The Glass Monolith

407 Words
​The lobby of Vane Global Headquarters didn't feel like a building; it felt like a cathedral dedicated to the god of Logistics. ​The ceiling soared sixty feet high, a ribcage of brushed steel and white marble that made every footstep sound like a gunshot. There were no chairs, no "waiting area." In the North End, if you didn't have a reason to be moving, you didn't belong. Leo stood at the entrance, his thrift-store suit feeling like a costume that was slowly dissolving under the intense, shadowless LED lighting. ​He looked at his hands.
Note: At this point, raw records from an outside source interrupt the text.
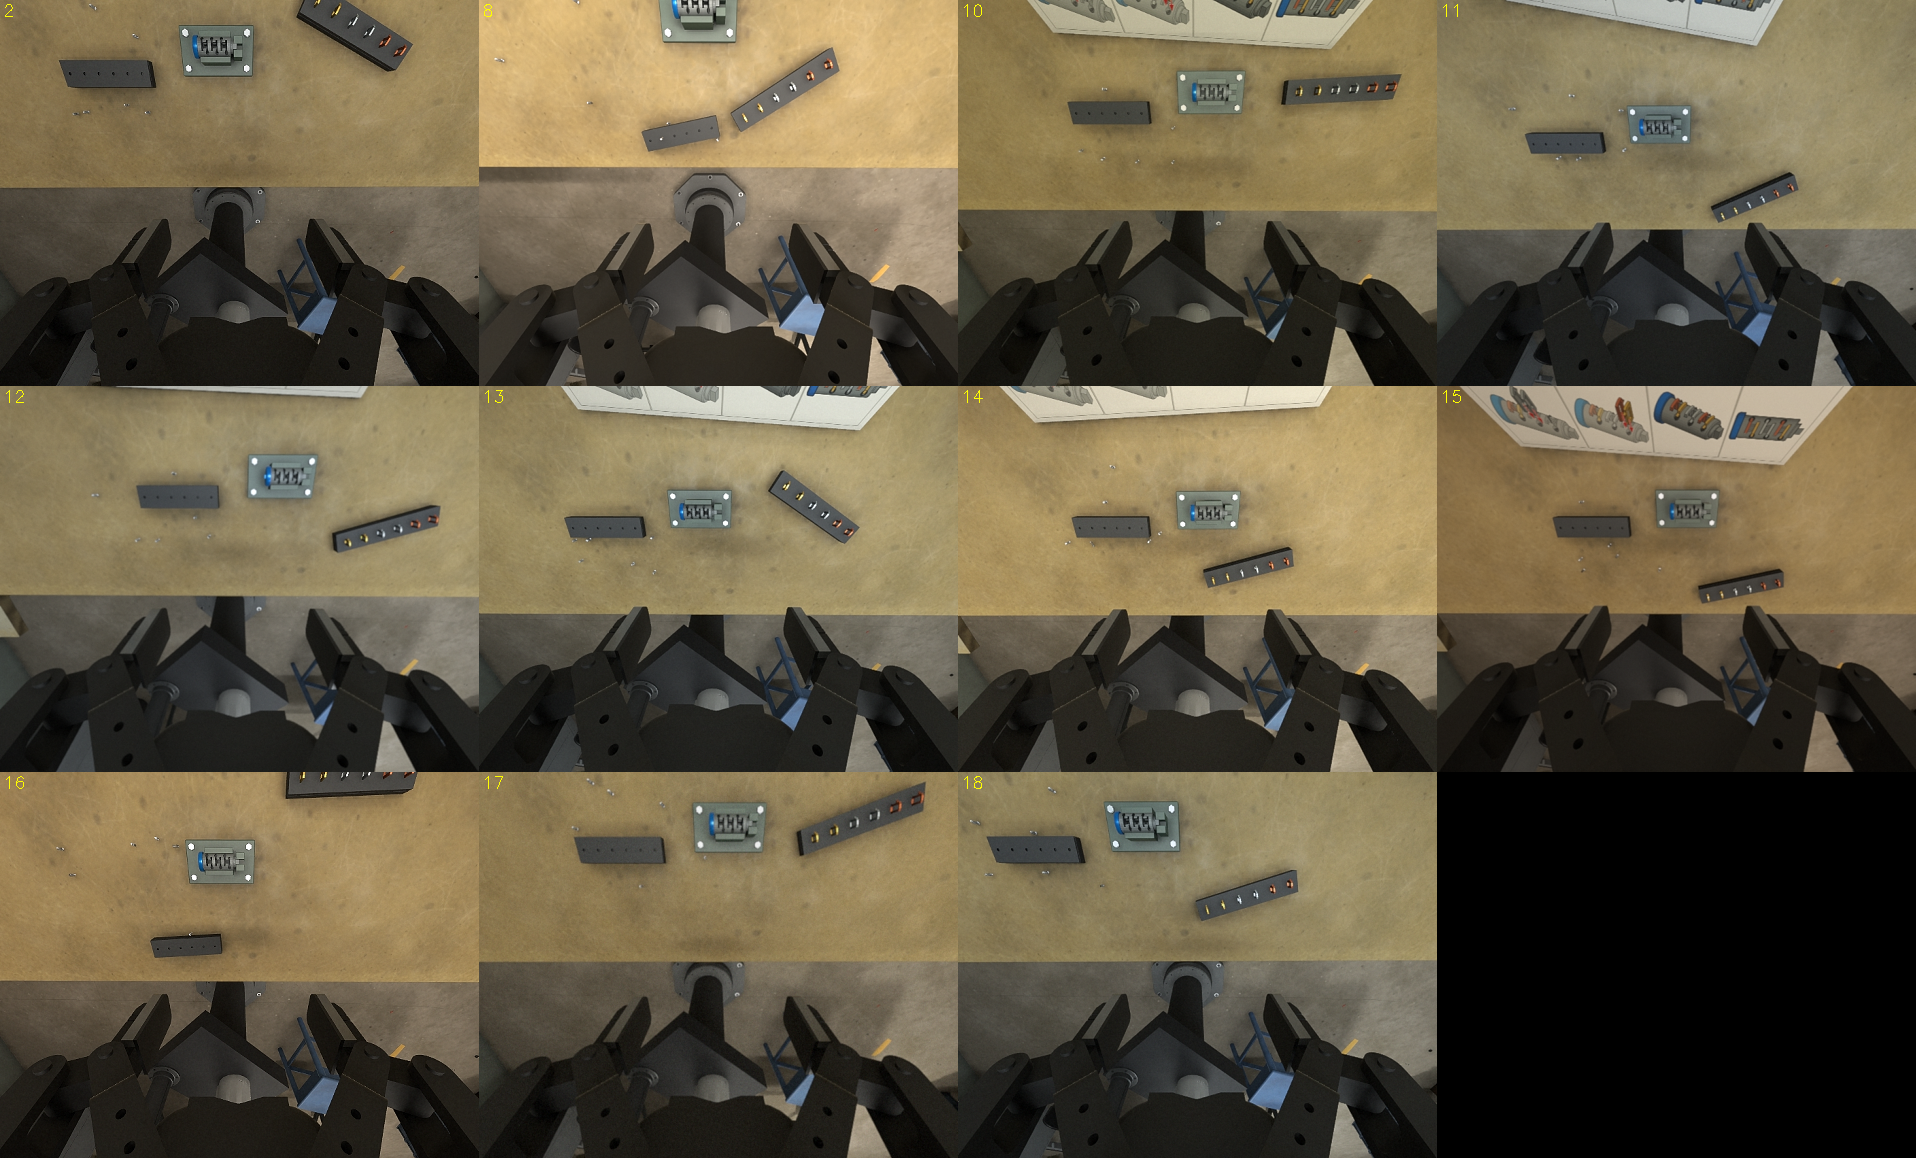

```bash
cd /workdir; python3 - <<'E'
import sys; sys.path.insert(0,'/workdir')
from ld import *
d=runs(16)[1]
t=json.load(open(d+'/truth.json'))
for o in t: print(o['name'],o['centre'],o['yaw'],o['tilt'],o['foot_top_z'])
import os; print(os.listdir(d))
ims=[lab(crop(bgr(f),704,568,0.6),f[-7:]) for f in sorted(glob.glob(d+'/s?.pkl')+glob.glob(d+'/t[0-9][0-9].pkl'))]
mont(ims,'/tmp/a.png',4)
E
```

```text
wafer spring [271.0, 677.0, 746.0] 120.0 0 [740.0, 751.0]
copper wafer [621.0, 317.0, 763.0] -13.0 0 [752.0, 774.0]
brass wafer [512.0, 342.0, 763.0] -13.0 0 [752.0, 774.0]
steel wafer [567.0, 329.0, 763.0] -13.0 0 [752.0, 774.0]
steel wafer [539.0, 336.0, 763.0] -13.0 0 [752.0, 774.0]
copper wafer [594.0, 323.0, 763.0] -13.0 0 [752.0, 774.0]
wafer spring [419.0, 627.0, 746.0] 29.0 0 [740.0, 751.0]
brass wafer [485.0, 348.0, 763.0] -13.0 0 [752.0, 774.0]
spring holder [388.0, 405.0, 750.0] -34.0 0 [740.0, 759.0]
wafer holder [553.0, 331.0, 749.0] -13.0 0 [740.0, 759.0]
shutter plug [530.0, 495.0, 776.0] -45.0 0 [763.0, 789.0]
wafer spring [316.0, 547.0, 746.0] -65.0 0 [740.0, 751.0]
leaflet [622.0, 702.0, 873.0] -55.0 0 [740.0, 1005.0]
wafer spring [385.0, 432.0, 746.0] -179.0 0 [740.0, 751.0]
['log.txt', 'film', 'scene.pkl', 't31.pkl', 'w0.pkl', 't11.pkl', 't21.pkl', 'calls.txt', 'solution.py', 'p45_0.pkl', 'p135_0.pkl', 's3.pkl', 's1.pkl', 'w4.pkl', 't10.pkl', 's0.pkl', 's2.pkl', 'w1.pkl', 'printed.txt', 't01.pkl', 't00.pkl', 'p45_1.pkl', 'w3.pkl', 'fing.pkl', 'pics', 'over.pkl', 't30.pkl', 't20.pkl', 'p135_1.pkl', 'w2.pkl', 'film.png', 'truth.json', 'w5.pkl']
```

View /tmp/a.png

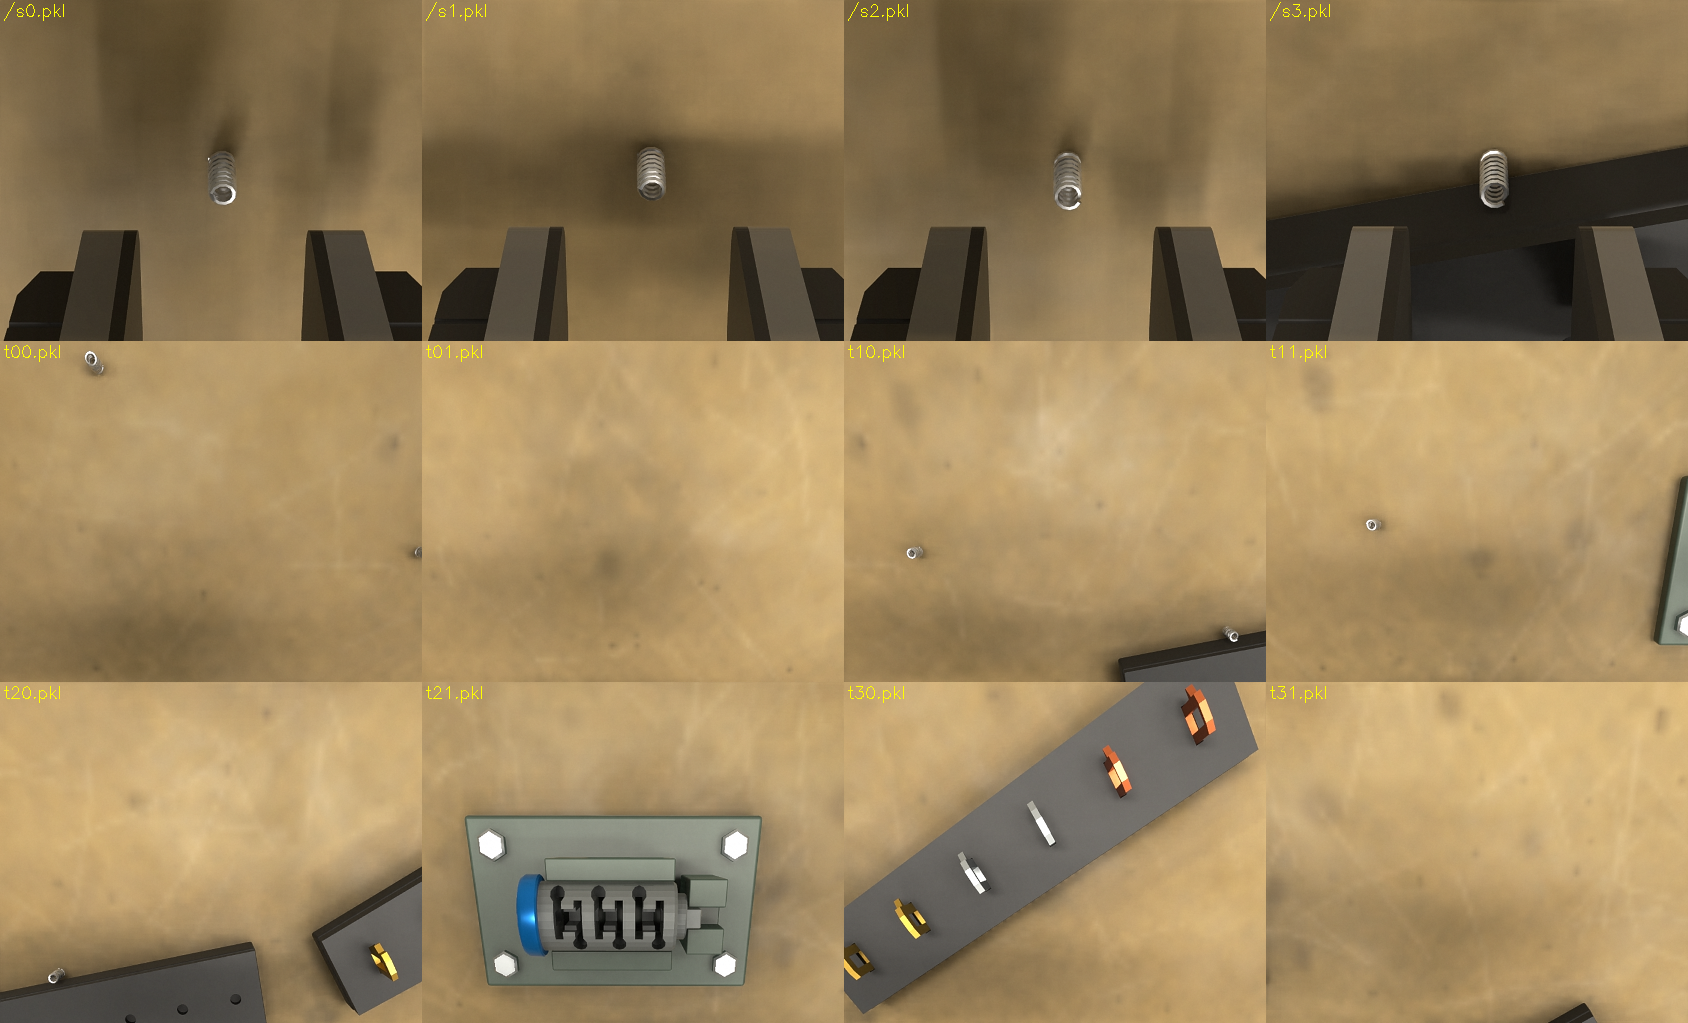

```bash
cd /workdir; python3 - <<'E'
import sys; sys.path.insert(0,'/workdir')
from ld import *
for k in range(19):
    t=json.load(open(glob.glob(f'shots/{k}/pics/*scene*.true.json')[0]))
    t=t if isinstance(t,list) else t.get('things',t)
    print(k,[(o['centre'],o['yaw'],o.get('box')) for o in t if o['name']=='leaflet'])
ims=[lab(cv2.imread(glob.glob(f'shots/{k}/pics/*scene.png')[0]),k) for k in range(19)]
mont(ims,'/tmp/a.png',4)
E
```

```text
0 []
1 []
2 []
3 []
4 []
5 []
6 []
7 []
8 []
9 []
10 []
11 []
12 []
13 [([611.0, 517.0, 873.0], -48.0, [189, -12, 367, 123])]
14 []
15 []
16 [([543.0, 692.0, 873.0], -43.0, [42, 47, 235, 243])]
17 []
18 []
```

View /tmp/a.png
He had scrubbed them until the skin was raw, but under this light, he could still see the faint, stubborn grease of a bicycle chain embedded in his cuticles. It was a mark of his caste, a brand that no amount of soap could wash away. ​A security console sat in the center of the floor—a black obsidian slab manned by two guards who looked like they had been grown in a lab. They didn't wear police uniforms; they wore tactical suits that cost more than Leo’s bike. ​"Name?" one of them asked. He didn't look up from his screen. To him, Leo was just another delivery he wasn't expecting. ​"Leo Moretti. I have a meeting with Marcus Sterling." ​The guard’s fingers paused. He looked up, his eyes scanning Leo’s face with a sudden, sharp intensity. He didn't see a businessman. He saw the "glitch" the lawyers had warned them about. ​"Step into the scanner, Mr. Moretti," the guard said. His voice had lost its boredom. ​Leo stepped into a circular glass tube. A ring of white light traveled from his feet to his head. On a nearby monitor, his skeletal structure appeared, along with a red flashing icon near his lower back. ​"The U-lock," the guard said, reaching for his holster. "On the belt. Remove it. Slowly." ​Leo reached behind his back and pulled out the heavy steel lock. He set it on the marble floor with a heavy clack. It looked absurd—a piece of rusted street weaponry in a world of silent encryption. ​"Keep it," Leo said, his voice echoing. "The streets are dangerous. I thought the North End was supposed to be safe." ​The guard didn't blink. He swiped a tablet and the glass doors hissed open. "Elevator Four. Level 90. They’re waiting."